Afin de combler les inégalités territoriales de la couverture mobile, la loi du 6 août 2015 pour la croissance, l’activité et l’égalité des chances économiques prévoit, à l’appui d’un nouveau recensement des zones blanches, leur couverture en téléphonie mobile (2G) et en internet mobile (3G) au moyen d’un accord contraignant conclu avec les opérateurs en mai 2015.

En 2016, la loi pour une République numérique facilite et encadre les usages du numérique, et ouvre en open data les données issues des cartes de couverture mobile.

Dans le même esprit, le site monreseaumobile.fr ouvert par l’ARCEP a permis l’identification de trois niveaux de qualité de réseau et une nouvelle définition des zones blanches fondée sur l’expérience des habitants, ce qui a conduit à en multiplier le nombre, la nouvelle cartographie diffusée en octobre 2017 ouvrant la voie à un changement de méthode pour développer la couverture numérique.

Malgré ces évolutions, le débat autour du nombre de citoyens n’ayant pas accès à une couverture mobile effective n’est pas clos.

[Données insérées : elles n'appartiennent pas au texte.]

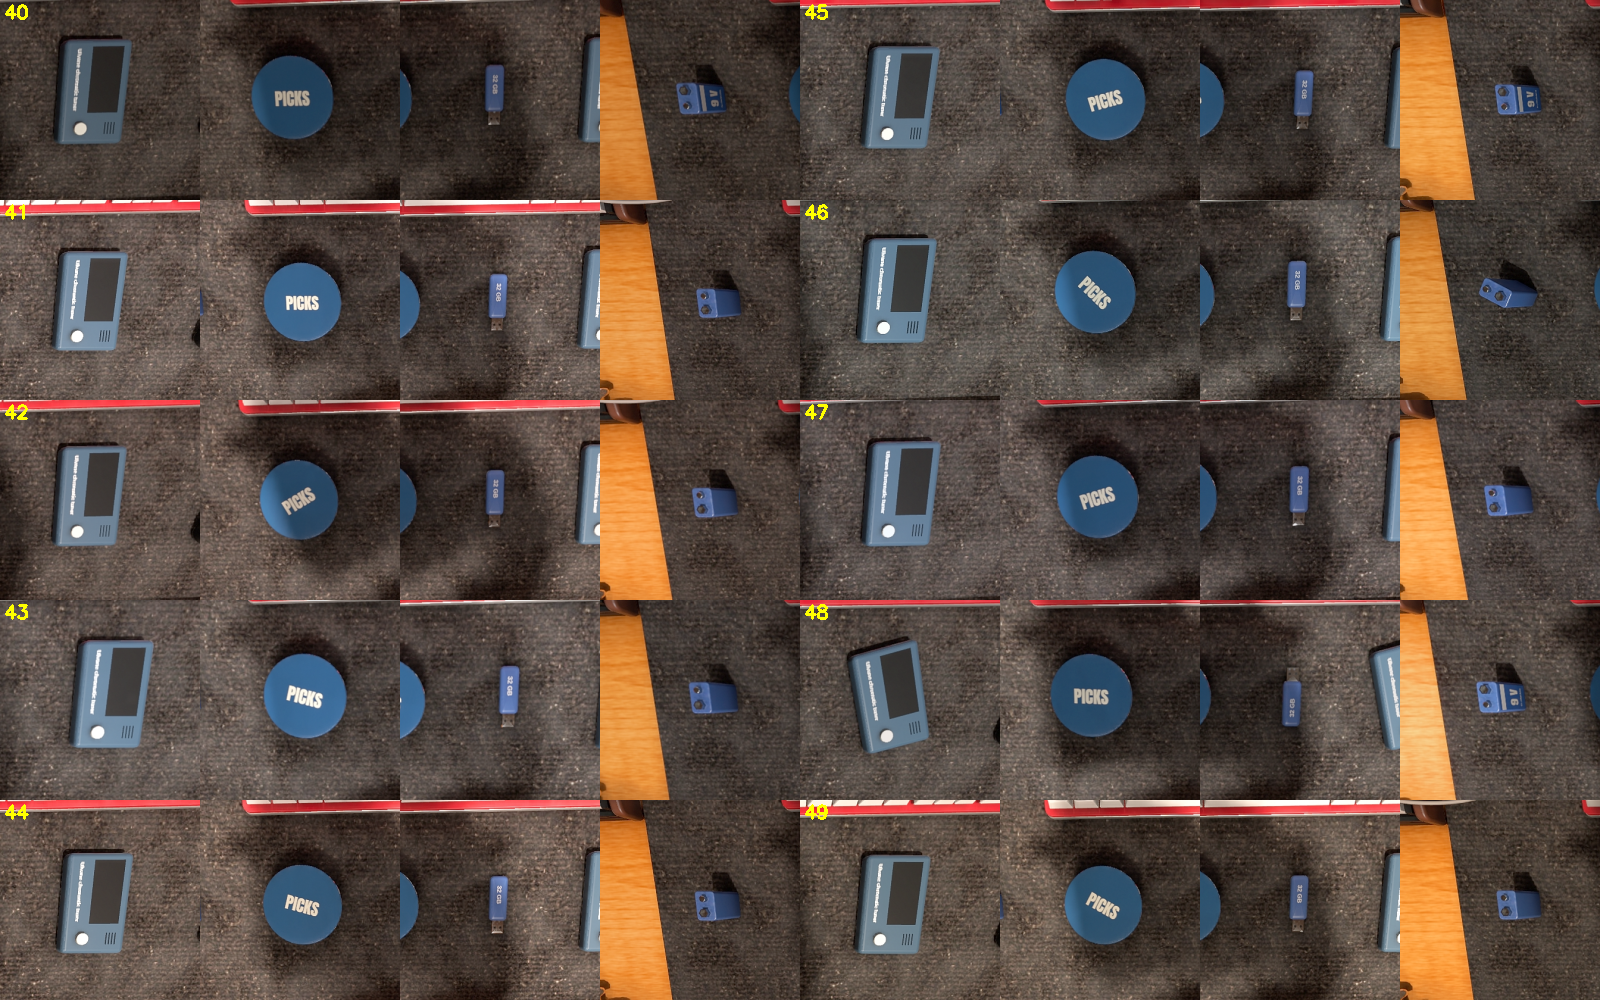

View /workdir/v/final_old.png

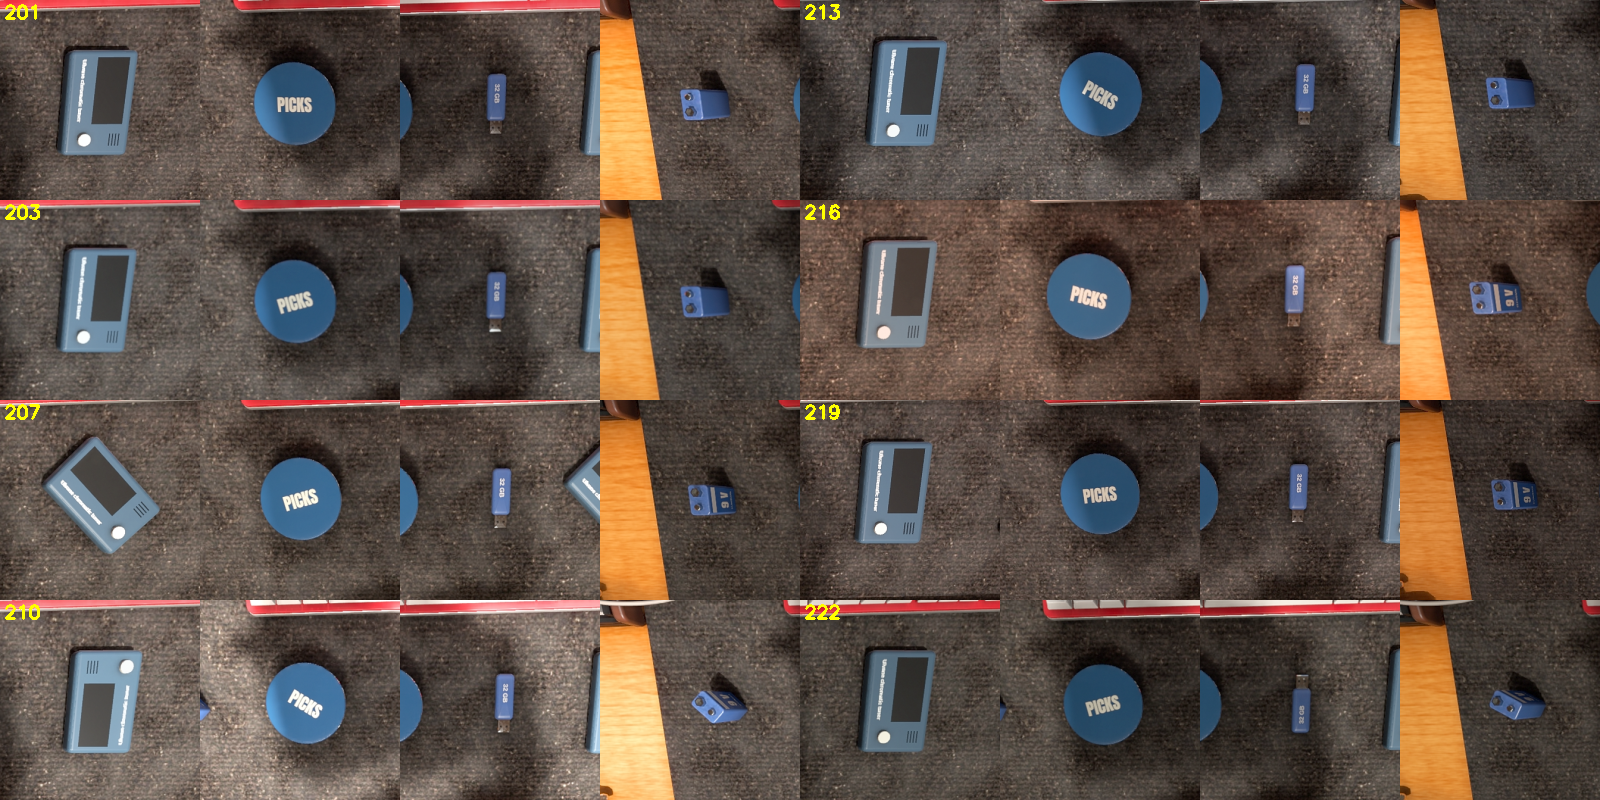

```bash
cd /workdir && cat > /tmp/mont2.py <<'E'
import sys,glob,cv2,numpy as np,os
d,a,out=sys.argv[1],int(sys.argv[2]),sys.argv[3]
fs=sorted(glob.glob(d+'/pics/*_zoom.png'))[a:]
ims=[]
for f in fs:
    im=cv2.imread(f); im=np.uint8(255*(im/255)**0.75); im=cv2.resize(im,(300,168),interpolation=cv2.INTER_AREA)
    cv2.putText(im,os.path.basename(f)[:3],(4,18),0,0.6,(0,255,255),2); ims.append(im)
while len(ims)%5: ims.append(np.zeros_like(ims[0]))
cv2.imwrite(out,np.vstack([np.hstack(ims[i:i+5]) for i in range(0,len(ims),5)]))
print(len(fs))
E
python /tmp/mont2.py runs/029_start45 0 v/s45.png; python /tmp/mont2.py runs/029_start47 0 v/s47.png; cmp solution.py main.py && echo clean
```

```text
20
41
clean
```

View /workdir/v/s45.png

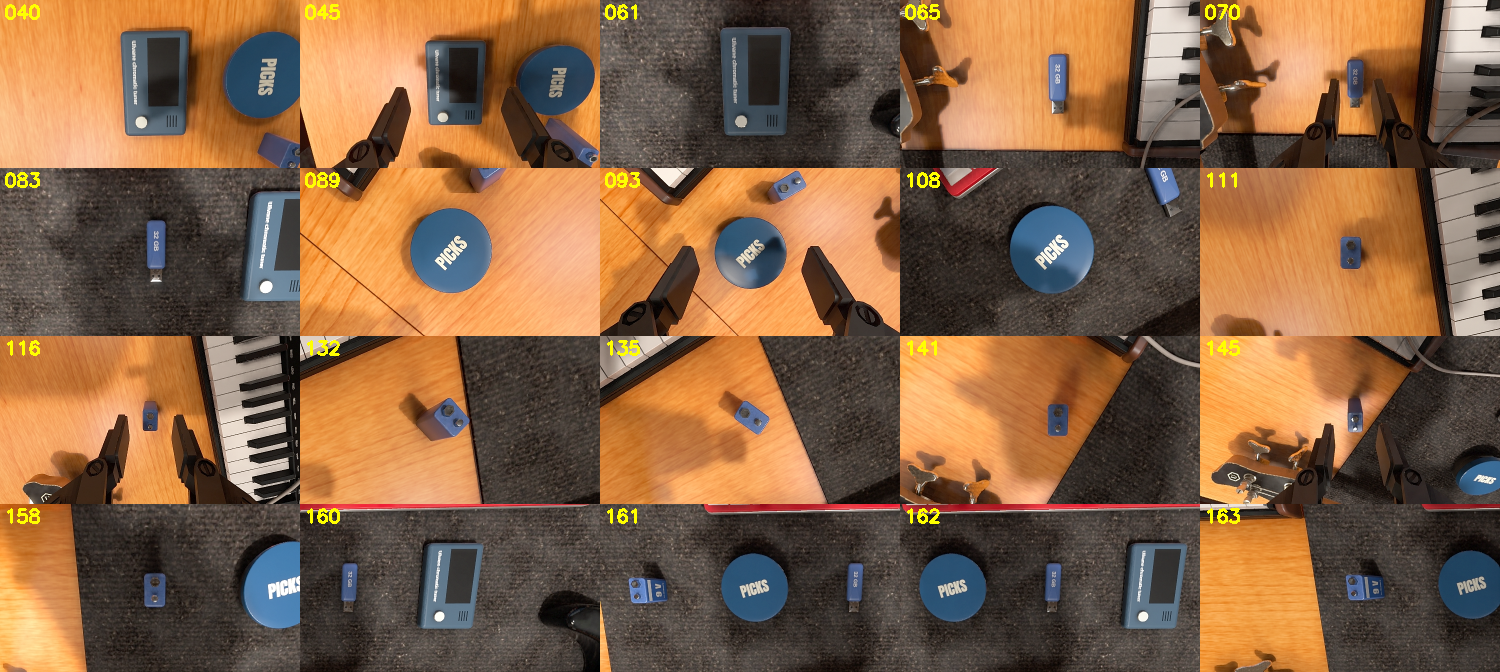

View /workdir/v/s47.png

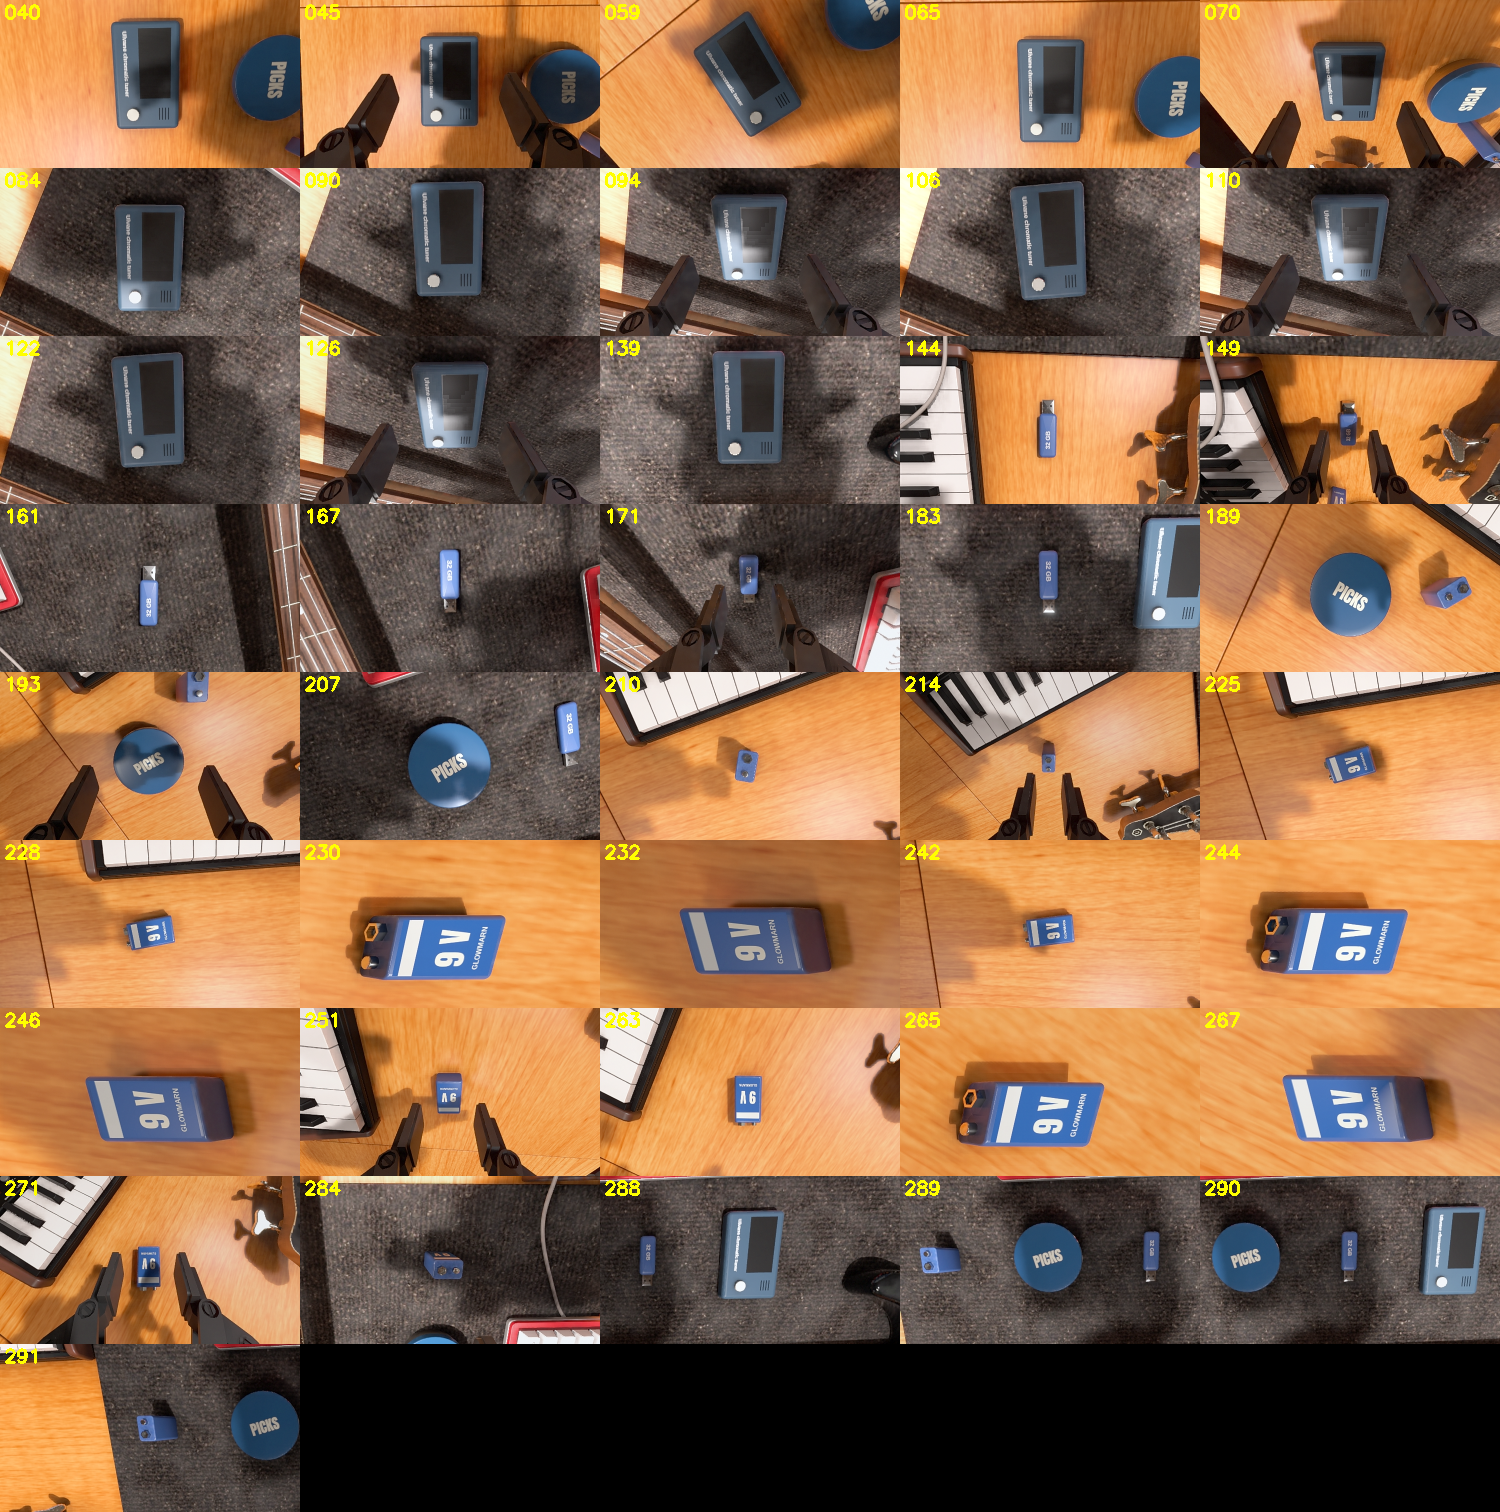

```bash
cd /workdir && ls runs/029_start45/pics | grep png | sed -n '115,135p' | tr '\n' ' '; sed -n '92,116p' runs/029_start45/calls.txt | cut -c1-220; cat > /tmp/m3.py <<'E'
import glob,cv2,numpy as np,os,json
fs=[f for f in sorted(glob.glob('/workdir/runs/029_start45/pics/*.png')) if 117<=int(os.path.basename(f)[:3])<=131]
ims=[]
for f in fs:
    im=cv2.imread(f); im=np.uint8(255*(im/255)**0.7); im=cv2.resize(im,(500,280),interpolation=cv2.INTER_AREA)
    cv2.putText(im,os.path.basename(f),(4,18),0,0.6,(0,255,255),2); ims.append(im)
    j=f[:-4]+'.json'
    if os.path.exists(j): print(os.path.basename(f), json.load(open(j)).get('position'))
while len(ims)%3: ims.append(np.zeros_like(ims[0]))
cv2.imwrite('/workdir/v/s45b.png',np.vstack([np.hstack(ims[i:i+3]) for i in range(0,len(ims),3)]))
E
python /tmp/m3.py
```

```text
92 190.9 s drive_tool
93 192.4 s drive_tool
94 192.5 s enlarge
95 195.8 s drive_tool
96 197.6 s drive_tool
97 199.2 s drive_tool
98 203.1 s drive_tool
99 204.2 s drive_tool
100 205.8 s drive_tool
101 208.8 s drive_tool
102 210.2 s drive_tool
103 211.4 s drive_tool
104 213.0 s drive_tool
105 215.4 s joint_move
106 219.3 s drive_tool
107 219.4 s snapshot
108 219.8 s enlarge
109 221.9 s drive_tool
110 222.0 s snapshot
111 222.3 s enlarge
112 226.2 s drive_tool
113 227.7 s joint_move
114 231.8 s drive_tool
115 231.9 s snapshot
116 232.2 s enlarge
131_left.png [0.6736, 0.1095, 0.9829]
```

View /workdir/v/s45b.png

b.   Un changement de méthode pour accélérer le déploiement du réseau

Lors de la Conférence nationale des territoires tenue à Cahors le 14 décembre 2017 et consacrée au plan « Aménagement numérique des territoires », le Premier ministre a précisé les conditions de mise en œuvre des annonces du Président de la République six mois plus tôt pour réduire la fracture numérique.